Ciò che si vuole gli studenti acquisiscano, non sono  profonde conoscenze critiche ma semplici e superficiali “competenze”  che ne facciano dei lavoratori obbedienti e flessibili per “mobilità” e compenso, in linea con la preparazione nozionistica introdotta e indotta dal sistema dei test Invalsi e, purtroppo, dal moderno sistema concorrenziale e liberistico.

Infatti, e non è un caso, il Comitato per il monitoraggio e la valutazione dell’alternanza scuola-lavoro si cooordina – per effetto del decreto citato –  con l’Istituto nazionale di valutazione del sistema dell’istruzione ovvero INVALSI.

Difficile è mascherare tutto questo da progetto didattico pedagogico culturale e sovrastorico, pur con la retorica pomposa impiegata a suo tempo dalla ministra Giannini – che cita le botteghe rinascimentali paragonandole alle Coop – coadiuvata dai potenti mezzi mediatici del Miur (qui il video di presentazione de “I campioni dell’alternanza).  Difficile, quando dalla parte opposta una nota della CGIL sostiene che al Sud – ma anche nel resto d’Italia – c’è il rischio che l’alternanza si trasformi in un serbatoio di lavoro gratuito.

Difficile.
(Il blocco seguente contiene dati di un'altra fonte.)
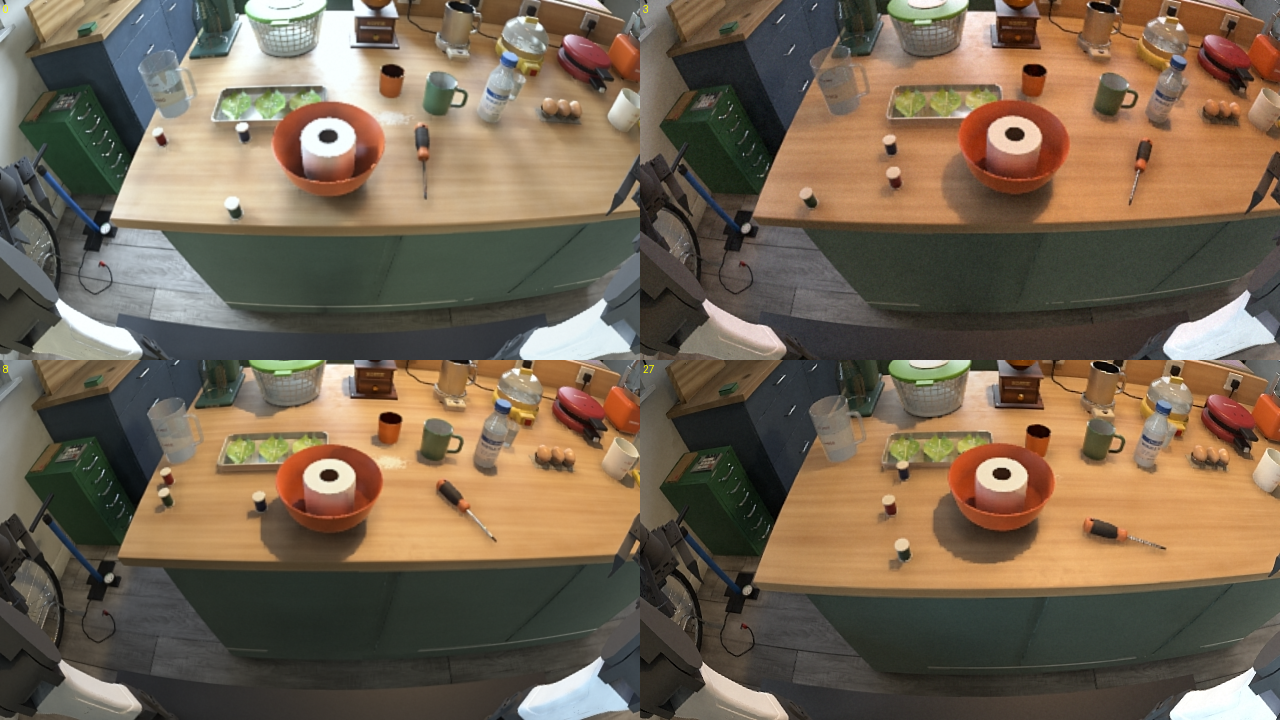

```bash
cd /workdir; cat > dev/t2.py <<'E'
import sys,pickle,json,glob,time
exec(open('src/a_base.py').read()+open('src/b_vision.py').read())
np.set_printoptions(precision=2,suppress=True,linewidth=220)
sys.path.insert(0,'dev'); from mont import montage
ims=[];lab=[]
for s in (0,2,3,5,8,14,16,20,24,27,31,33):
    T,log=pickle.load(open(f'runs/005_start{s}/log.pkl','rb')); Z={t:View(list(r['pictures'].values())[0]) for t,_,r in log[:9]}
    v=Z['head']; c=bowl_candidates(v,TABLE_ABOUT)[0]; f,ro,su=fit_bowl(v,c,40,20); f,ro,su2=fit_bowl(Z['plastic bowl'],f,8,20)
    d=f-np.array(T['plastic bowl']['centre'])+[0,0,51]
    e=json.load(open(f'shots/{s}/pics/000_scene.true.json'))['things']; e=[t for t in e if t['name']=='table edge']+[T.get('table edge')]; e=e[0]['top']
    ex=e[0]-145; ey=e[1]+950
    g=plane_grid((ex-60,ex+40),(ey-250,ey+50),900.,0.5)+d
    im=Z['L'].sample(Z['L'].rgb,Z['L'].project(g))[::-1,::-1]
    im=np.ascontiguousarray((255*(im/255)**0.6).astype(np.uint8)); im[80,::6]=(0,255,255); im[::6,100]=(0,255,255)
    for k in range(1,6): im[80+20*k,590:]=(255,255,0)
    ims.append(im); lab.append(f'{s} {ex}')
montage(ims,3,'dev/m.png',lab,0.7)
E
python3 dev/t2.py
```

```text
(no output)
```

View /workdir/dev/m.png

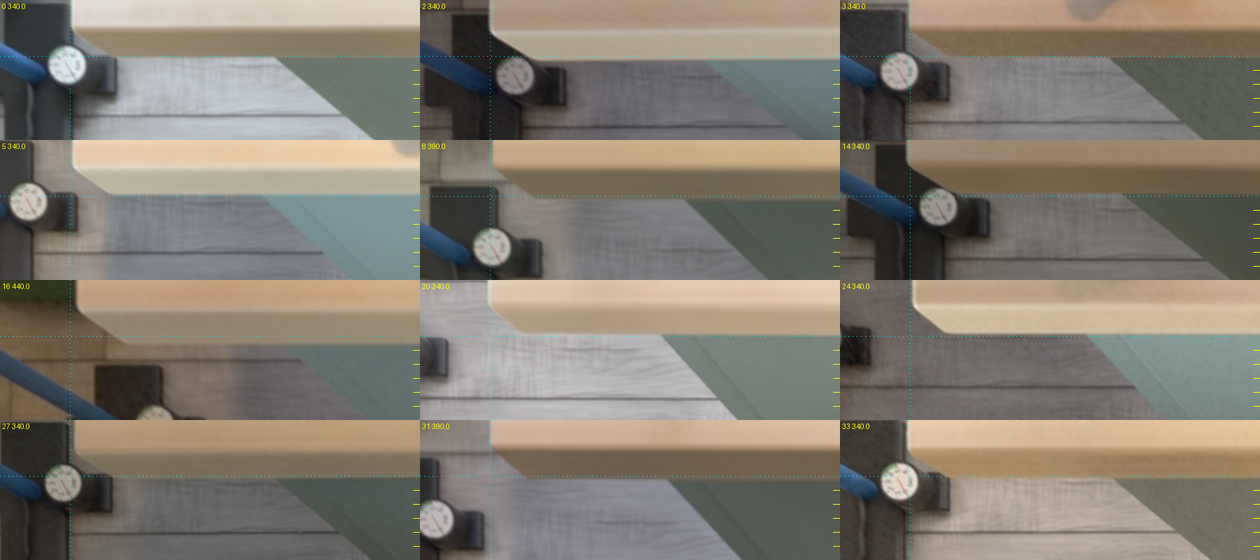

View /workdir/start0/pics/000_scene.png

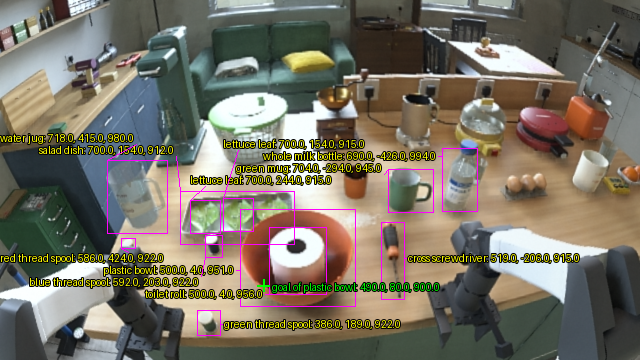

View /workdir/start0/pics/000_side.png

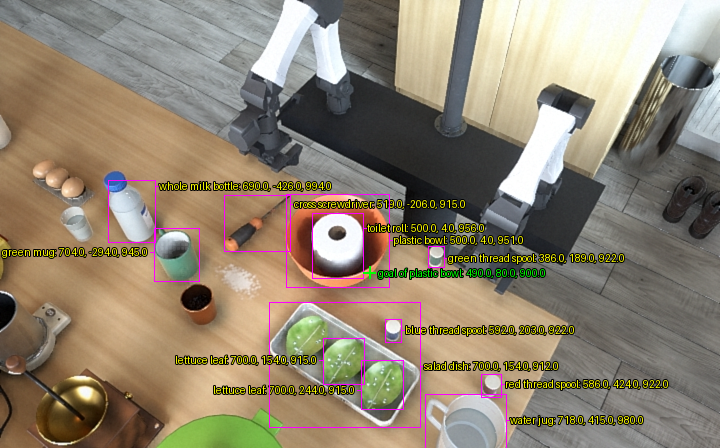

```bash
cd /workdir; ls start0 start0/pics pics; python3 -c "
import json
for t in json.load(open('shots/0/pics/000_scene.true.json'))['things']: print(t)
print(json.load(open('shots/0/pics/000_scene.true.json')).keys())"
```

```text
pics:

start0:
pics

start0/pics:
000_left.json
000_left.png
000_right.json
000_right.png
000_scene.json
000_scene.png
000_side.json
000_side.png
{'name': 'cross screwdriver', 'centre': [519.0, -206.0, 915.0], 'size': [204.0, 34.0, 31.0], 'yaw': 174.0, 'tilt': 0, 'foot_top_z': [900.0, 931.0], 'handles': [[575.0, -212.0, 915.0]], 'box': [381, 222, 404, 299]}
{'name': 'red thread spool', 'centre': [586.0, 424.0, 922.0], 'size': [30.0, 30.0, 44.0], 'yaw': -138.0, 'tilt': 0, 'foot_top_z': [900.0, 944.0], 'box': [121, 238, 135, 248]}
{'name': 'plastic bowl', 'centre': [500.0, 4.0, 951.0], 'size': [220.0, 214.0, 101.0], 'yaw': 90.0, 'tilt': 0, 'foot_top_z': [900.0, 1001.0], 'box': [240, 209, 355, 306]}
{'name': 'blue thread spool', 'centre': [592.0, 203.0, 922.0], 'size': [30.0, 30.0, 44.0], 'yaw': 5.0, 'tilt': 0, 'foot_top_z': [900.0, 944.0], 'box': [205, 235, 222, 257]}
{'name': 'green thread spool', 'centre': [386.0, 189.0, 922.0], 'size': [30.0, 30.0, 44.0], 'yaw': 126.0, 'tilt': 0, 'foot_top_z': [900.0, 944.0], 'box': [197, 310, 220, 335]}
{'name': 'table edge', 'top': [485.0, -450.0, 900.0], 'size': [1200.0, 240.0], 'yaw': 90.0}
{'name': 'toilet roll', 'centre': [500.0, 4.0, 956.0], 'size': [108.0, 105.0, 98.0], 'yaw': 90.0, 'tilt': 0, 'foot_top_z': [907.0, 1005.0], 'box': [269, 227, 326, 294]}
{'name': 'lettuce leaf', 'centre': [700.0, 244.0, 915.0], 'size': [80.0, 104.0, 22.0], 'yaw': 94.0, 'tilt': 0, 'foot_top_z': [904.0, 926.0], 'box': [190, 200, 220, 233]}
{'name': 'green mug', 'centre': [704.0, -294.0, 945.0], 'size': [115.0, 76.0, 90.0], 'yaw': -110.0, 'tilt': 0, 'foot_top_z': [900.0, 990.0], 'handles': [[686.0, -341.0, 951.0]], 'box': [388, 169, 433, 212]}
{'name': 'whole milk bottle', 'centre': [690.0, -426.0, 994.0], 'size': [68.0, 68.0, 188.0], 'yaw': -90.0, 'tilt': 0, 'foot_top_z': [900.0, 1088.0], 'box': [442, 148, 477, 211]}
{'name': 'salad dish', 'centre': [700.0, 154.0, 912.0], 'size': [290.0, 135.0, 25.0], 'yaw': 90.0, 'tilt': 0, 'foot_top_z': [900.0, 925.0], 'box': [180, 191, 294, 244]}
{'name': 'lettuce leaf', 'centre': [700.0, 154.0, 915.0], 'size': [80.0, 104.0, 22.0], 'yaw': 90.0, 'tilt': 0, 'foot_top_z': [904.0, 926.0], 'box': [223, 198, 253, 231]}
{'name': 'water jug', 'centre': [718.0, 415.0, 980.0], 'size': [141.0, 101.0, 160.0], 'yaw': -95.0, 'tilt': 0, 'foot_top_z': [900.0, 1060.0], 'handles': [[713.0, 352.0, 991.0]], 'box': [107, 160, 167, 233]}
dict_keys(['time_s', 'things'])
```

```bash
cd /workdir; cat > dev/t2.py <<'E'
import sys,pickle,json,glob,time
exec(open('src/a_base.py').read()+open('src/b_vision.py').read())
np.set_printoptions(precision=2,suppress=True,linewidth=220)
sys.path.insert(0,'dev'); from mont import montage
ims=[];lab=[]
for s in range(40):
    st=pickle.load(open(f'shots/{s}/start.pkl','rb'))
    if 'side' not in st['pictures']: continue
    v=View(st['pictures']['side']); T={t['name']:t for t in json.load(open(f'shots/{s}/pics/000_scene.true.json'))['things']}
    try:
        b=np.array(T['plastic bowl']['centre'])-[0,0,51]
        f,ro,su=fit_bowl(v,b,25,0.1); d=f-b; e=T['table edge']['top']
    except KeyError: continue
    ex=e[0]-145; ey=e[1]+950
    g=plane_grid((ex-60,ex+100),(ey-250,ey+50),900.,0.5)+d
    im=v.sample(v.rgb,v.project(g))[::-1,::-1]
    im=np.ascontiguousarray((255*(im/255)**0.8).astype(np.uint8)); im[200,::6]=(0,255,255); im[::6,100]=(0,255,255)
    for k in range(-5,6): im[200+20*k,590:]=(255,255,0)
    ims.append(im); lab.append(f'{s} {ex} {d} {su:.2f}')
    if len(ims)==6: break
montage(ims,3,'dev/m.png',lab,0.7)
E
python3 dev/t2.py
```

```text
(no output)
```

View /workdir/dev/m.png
Anzi impossibile se si aggiunge che gli studenti moderni sono sensibili a tematiche ambientali, ecologiste, sociali e umanitarie per cui risulta arduo immaginare che possano aderire alle filosofie aziendali di multinazionali come McDonald o Zara, due tra le maggiori aziende che offrono i percorsi.

È per questo che gli studenti non vogliono prestare la loro opera presso “quelle aziende ed enti che peccano in quanto a tutela dell’ambiente, investimenti in formazione e rispetto per i lavoratori, in cui ci costringono a fare l’alternanza scuola lavoro.”
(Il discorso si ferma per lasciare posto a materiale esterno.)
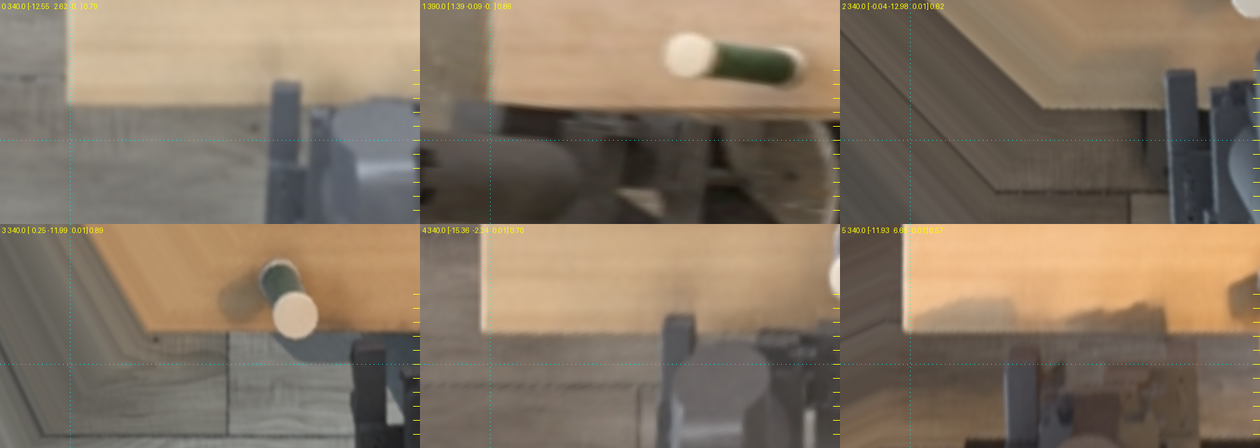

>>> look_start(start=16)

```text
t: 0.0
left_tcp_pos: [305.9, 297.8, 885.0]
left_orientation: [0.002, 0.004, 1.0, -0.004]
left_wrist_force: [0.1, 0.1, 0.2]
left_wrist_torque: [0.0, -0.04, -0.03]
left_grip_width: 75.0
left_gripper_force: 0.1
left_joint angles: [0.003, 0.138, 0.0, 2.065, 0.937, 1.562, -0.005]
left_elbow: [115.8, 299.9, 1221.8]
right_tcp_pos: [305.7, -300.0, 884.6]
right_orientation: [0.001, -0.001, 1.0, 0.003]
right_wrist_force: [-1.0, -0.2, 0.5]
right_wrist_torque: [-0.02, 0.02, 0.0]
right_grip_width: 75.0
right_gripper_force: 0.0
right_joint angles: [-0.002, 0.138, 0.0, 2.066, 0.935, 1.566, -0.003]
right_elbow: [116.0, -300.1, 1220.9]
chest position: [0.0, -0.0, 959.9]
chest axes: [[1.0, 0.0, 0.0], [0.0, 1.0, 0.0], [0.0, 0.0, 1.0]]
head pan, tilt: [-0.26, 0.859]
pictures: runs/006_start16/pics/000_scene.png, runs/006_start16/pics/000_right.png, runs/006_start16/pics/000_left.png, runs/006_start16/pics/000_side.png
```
Per uno studente, collaborare – seppure per 200 o 400 ore – con un’azienda implicata nello sfruttamento del lavoro minorile o dei lavoratori in Bangladesh, nella deforestazione dell’Amazzonia o nello sfruttamento intensivo di allevamenti animali e nella loro macellazione, o nella somministrazione di cibi non salutari, potrebbe rappresentare un caso di coscienza e di consapevolezza civile e politica.

Recentemente, in un liceo triestino, una parte di studenti si è rifiutata di partecipare a una “lezione e discussione” tenuta da una multinazionale della ristorazione dimostrando la propria contrarietà con un sit.in.  Non hanno voluto credere alla circolare del dirigente che evidenziava la “rilevanza e prestigio dell’Azienda invitata”.

Le aziende multinazionali che propongono i percorsi di alternanza lo fanno certi della loro penetrazione capillare e lo fanno con la stessa retorica acuta della ministra Giannini ma vi aggiugono una competenza comunicativa affilata e precisa come un bisturi. È la legge del marketing.

Ma qualunque sia l’azienda che propone i percorsi di alternanza scuola-lavoro, la domanda critica che questi casi pongono è se l’obiettivo didattico e pedagogico di questa legge, se il fine di ridurre la disoccupazione giovanile possano consistere ed esaurirsi nell’acquisizione di soft skills, di competenze trasversali, di customer care ovvero – in parole povere – nel saper accogliere e assistere un cliente, o intrattenere dei bambini a una festa di compleanno, o aiutare a fare un ordine elettronico, delle fotocopie, un volantino.

In questi casi di alternanza scuola-lavoro sarà prevista l’obiezione di coscienza? Intanto si sciopera.